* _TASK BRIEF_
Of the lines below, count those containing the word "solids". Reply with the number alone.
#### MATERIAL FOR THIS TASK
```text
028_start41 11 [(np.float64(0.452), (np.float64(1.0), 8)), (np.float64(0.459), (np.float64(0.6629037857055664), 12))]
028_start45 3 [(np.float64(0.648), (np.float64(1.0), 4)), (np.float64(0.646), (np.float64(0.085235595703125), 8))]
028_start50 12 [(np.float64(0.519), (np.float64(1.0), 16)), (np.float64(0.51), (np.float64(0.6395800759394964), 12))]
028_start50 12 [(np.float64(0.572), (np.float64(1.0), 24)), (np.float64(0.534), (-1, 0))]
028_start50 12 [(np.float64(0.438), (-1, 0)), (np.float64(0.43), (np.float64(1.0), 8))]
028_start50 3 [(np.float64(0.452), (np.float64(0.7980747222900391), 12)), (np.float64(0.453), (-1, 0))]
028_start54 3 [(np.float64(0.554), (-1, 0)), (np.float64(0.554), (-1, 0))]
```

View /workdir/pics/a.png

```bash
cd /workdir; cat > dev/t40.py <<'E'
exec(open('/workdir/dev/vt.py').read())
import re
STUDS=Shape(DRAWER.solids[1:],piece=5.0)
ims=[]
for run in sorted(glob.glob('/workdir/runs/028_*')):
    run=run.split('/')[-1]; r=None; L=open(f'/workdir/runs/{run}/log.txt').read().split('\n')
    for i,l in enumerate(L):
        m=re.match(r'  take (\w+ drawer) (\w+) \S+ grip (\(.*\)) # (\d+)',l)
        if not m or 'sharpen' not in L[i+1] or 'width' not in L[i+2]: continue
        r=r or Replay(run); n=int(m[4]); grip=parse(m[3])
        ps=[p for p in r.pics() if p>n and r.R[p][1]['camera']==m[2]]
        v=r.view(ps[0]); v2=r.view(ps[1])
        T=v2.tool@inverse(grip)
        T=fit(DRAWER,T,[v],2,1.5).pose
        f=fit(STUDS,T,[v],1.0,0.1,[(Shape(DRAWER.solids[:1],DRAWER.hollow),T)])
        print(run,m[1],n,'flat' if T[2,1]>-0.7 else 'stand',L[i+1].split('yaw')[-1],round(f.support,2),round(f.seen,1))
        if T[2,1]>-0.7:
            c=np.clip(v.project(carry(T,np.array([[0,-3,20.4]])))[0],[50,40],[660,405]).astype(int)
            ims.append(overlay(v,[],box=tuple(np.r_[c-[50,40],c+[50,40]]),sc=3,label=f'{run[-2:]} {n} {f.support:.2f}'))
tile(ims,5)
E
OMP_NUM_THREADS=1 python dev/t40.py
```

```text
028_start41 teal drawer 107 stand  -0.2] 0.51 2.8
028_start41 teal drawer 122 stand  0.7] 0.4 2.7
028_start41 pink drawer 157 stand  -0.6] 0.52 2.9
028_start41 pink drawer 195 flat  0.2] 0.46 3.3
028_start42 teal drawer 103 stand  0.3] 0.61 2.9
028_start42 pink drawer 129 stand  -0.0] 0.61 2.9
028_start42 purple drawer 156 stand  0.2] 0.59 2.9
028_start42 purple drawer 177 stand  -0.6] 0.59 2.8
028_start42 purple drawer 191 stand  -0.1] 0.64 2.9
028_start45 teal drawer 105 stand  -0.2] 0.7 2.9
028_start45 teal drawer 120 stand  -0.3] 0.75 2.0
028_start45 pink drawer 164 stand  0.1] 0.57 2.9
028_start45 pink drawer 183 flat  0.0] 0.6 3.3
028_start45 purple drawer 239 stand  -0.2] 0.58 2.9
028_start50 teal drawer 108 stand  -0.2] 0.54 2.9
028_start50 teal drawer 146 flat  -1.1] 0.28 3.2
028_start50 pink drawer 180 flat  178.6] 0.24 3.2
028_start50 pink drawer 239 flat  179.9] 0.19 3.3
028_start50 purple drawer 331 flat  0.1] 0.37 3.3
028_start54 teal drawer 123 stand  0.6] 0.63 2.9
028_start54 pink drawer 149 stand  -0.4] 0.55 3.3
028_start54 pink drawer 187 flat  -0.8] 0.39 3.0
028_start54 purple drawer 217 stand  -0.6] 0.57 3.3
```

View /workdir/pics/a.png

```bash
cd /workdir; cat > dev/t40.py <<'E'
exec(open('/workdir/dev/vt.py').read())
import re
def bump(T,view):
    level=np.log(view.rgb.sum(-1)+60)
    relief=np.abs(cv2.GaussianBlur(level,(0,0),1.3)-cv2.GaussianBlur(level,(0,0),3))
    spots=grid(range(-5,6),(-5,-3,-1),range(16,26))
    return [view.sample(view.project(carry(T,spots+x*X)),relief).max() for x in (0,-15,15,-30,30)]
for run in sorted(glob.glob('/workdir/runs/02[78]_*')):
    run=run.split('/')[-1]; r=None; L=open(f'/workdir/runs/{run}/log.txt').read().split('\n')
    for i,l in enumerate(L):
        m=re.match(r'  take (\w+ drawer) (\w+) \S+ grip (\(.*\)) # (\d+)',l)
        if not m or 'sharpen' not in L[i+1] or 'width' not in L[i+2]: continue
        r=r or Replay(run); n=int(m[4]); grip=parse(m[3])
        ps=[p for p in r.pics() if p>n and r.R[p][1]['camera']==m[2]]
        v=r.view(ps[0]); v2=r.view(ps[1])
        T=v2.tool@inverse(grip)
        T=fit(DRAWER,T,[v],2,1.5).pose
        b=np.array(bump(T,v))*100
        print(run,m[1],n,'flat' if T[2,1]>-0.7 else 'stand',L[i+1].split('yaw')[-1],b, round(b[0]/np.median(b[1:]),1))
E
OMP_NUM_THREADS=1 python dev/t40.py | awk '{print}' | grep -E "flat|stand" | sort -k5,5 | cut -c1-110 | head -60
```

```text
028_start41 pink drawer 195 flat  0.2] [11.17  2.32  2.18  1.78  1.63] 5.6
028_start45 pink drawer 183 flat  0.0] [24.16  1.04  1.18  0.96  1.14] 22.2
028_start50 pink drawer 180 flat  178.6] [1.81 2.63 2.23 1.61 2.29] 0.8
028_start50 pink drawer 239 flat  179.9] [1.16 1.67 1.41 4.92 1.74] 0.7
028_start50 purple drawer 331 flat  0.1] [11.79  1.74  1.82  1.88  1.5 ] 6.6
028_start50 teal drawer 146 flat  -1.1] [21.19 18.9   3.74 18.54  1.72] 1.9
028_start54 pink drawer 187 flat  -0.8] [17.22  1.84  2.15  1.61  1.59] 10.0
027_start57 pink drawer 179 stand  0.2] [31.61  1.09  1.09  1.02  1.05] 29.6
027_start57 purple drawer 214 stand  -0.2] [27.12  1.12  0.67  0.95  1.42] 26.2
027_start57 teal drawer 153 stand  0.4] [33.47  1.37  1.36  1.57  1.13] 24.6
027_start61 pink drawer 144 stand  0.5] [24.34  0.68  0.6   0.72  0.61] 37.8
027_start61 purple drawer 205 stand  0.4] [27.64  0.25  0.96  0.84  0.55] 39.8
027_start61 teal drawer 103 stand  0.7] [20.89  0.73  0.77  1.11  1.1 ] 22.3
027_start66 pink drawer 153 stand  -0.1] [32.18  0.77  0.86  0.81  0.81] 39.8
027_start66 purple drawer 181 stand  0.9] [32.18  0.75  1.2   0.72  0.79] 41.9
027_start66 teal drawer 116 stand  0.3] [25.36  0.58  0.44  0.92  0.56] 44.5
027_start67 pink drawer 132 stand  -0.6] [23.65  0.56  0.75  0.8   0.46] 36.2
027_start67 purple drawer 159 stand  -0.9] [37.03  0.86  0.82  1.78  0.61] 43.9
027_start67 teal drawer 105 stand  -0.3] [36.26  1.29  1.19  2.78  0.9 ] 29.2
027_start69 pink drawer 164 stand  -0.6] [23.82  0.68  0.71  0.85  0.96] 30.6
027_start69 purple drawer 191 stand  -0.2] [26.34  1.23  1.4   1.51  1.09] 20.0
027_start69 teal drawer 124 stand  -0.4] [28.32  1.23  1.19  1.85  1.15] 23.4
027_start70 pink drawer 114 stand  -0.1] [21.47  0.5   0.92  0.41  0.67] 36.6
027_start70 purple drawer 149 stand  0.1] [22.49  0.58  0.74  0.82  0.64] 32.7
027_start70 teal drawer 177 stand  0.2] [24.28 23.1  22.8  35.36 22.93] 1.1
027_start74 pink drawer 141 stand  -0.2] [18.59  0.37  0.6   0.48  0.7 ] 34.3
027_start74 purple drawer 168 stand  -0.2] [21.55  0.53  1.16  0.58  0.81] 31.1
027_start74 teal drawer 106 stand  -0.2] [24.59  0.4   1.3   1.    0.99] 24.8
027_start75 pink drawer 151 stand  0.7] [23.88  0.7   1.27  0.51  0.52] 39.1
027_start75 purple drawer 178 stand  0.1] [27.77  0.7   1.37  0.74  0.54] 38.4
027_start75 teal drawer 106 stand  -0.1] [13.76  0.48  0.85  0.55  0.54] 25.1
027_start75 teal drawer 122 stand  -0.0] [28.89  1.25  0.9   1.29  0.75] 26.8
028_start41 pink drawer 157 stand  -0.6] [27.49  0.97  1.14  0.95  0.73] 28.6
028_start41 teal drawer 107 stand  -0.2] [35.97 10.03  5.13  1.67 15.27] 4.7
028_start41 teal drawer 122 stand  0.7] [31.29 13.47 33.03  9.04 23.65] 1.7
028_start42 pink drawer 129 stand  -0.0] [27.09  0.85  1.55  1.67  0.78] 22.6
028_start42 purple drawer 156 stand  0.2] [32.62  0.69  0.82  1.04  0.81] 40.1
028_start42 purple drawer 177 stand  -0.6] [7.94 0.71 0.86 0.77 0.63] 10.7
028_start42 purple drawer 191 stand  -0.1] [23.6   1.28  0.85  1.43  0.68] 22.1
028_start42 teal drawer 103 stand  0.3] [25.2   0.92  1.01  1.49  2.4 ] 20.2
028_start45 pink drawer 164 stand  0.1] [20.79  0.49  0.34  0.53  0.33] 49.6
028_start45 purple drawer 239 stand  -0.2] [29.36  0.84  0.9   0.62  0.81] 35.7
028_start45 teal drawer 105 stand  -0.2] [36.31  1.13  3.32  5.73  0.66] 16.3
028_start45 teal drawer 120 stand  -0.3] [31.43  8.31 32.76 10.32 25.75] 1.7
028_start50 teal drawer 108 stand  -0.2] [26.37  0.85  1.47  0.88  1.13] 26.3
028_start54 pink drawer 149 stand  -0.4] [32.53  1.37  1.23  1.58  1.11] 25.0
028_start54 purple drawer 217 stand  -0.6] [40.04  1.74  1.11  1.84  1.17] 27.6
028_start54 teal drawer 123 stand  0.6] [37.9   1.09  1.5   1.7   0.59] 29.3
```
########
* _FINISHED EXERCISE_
2